A 30-round fixed magazine can fire more rounds in a given amount of time than three 10-round detachable magazines, which would need to be reloaded to fire the same number of rounds, slowing down the rate of fire.
Yes to both, and those are more of the reasons M16s, M4s, AR-15s, and their magazines are quintessentially within the scope of the right to keep and bear arms. It is also true that a flash suppressor can prevent the user from being blinded at night, and the purpose of a 30-round magazine is not only to allow you to fire 30 shots before reloading, but to give you a greater opportunity to reload before the rifle runs out of ammunition.
Tucker: The AR-15 is an offensive combat weapon no different in function or purpose than an M4.
The same is true of bolt-action deer hunting rifles as compared to the Mauser bolt-action warfighting rifle, introduced in 1898, from which they are descended.
Defensive combat is generally up close and very personal.

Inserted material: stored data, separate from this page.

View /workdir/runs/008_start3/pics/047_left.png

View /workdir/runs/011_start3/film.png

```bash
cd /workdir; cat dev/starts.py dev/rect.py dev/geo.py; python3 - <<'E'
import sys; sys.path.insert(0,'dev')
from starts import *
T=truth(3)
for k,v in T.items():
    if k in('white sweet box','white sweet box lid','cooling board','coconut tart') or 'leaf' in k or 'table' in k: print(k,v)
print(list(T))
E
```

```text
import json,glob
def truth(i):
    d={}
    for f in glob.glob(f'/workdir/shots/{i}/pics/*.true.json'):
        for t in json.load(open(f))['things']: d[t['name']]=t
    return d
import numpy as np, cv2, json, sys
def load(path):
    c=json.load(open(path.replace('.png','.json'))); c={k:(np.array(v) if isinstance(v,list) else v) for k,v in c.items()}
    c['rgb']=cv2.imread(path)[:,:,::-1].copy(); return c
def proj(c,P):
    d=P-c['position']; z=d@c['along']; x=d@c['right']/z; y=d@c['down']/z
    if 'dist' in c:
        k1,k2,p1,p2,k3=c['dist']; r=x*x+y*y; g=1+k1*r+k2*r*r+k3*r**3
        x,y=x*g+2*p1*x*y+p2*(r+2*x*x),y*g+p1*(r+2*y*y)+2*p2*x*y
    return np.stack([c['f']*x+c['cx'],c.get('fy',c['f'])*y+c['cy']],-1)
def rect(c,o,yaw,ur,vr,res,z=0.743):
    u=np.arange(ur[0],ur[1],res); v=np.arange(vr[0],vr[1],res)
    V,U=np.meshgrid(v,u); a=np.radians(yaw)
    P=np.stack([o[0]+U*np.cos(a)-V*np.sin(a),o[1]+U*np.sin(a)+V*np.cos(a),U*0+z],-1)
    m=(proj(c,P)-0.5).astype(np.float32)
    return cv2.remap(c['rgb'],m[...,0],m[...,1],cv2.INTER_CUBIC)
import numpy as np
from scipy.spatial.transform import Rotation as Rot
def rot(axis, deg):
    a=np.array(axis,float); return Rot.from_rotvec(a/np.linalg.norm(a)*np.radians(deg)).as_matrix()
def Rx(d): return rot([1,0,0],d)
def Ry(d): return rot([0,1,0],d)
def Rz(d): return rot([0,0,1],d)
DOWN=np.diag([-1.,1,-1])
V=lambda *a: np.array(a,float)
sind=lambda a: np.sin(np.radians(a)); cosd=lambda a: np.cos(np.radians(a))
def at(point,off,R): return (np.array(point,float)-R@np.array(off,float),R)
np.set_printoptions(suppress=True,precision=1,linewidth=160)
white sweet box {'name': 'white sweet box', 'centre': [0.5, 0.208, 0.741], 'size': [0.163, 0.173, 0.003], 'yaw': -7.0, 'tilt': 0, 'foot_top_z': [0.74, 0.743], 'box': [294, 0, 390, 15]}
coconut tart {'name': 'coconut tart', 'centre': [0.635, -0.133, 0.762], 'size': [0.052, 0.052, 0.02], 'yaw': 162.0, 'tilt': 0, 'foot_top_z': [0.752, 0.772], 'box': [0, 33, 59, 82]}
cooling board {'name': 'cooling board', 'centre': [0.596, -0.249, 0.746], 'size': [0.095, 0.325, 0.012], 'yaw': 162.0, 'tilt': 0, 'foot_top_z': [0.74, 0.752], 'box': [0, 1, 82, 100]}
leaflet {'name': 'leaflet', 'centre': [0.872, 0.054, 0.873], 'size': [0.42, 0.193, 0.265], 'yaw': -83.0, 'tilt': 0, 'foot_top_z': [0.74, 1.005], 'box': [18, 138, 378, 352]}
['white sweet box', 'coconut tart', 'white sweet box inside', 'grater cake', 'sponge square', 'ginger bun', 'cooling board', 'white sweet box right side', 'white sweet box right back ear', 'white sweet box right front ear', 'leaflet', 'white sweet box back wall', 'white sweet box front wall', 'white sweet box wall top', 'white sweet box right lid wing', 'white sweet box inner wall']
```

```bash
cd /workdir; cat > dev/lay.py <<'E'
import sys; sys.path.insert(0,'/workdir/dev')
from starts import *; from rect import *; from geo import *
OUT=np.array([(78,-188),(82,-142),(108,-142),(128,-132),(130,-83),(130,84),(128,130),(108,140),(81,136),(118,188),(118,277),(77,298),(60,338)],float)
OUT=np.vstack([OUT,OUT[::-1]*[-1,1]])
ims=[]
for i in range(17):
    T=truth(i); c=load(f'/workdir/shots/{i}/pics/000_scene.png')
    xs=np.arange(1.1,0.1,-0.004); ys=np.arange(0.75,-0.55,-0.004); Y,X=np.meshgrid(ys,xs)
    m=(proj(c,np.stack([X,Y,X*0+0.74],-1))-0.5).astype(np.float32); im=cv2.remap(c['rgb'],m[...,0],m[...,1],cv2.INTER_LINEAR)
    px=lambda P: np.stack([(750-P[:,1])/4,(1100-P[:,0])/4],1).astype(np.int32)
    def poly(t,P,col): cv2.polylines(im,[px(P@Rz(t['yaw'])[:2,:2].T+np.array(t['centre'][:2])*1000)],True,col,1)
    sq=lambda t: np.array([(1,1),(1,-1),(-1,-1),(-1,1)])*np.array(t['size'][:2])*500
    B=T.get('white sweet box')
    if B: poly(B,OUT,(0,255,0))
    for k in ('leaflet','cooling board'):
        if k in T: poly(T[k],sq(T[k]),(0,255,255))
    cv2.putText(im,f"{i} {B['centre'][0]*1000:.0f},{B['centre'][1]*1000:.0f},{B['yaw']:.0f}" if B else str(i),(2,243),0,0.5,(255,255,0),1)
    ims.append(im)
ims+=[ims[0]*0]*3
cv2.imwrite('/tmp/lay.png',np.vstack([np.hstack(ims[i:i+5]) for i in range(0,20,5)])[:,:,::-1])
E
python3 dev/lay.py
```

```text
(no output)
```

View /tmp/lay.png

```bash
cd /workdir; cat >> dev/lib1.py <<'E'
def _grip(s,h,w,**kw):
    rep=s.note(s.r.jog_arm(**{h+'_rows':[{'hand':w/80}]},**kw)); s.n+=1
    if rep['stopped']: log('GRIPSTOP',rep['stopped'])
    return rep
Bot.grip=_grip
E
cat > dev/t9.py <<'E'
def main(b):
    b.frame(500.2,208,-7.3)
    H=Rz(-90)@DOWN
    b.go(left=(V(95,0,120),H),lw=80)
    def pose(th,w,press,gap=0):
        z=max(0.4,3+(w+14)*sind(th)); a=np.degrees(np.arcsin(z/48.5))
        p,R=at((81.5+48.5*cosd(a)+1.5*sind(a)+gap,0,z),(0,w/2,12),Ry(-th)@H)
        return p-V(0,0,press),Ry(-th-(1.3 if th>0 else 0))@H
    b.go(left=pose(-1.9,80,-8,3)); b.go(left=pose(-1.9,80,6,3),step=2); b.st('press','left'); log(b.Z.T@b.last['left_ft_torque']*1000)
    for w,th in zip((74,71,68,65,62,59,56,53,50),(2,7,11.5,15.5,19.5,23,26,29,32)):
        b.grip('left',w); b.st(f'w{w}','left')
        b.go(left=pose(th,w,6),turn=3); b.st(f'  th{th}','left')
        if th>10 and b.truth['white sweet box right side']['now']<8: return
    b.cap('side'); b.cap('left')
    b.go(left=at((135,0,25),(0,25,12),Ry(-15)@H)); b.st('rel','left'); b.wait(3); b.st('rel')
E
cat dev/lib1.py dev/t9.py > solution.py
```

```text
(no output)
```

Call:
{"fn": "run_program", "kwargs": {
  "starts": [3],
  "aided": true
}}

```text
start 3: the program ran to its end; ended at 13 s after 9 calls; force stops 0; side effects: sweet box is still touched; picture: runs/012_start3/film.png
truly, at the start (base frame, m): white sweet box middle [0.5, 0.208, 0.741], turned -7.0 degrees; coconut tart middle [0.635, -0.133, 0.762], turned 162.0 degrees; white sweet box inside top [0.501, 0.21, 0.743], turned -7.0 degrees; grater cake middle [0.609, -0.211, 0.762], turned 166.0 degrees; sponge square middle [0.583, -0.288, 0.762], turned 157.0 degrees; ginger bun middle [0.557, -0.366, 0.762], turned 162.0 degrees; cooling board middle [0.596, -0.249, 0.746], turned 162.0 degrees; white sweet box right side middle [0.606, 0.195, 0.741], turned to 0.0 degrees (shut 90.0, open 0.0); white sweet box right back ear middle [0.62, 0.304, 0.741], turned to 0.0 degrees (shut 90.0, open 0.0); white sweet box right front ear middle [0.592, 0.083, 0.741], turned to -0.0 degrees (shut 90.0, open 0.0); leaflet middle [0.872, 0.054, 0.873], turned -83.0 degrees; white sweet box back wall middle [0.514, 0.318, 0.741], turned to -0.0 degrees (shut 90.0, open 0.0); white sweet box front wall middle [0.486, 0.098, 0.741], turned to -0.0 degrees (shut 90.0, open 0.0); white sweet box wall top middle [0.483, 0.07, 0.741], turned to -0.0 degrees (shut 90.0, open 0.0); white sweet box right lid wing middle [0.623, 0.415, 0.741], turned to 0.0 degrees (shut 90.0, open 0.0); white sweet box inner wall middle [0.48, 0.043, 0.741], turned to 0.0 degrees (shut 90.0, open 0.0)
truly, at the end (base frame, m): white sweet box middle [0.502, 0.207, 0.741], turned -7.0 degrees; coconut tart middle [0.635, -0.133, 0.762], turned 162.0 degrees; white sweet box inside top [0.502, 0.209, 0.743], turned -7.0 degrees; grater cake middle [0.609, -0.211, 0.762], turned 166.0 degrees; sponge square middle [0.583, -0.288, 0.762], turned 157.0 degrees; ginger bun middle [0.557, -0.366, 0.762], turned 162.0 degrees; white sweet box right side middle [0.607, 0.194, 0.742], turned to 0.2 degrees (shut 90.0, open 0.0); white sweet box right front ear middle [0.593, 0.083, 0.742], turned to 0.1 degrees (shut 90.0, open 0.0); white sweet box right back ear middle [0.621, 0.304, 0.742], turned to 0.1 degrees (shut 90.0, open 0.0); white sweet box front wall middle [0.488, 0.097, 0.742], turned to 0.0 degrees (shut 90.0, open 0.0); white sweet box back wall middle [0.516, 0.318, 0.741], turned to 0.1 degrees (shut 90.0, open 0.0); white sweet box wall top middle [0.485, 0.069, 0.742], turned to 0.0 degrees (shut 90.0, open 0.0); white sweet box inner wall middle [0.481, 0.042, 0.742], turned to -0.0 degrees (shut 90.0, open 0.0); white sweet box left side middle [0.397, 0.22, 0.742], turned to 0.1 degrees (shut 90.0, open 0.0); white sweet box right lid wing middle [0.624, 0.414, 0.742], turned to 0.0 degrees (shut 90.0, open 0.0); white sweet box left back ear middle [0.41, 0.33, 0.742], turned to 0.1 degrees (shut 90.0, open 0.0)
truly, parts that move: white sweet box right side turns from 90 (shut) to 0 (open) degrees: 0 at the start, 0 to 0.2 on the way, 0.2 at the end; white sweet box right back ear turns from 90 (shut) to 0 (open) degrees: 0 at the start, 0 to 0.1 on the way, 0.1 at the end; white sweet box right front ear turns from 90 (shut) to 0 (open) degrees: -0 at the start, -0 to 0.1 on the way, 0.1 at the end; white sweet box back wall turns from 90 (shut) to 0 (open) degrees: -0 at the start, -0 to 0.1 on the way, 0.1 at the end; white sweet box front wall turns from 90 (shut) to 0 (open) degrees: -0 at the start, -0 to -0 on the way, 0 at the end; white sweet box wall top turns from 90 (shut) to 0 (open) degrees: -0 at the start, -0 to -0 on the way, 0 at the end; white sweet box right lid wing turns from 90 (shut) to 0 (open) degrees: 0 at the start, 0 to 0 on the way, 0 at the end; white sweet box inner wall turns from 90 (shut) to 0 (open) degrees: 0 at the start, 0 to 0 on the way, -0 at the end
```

At that range, it is very difficult to use a rifle as a defensive weapon, except as a blunt force instrument.
Again, Tucker is making stuff up. The military uses “shoot houses”—shooting ranges laid out like the interiors of residences and other buildings, with targets only a few yards away—to train personnel in “room-clearing” during urban warfare operations. Similarly, defensive/tactical rifle classes focus primarily on target engagements at 25 yards or less. And military and civilian instructors conduct “force on force” training in structures laid out like shoot houses, using guns that cannot fire real bullets, with trainees suited-up in masks and heavy clothing to prevent being stung by the little paint or powder dispensing bullets that the special-purpose guns use.
Oliva’s other argument is that AR-15s and comparable rifles are not the warfighting rifles that Tucker claims, but are instead “Modern Sporting Rifles,” a term NSSF made up some years ago, presumably in the hope of convincing suburban soccer moms and their demoralized husbands that AR-15s shouldn’t be banned. Here and here, I explained why the term is misleading and counterproductive in terms of the challenge we face in convincing courts to overturn “assault weapon” bans.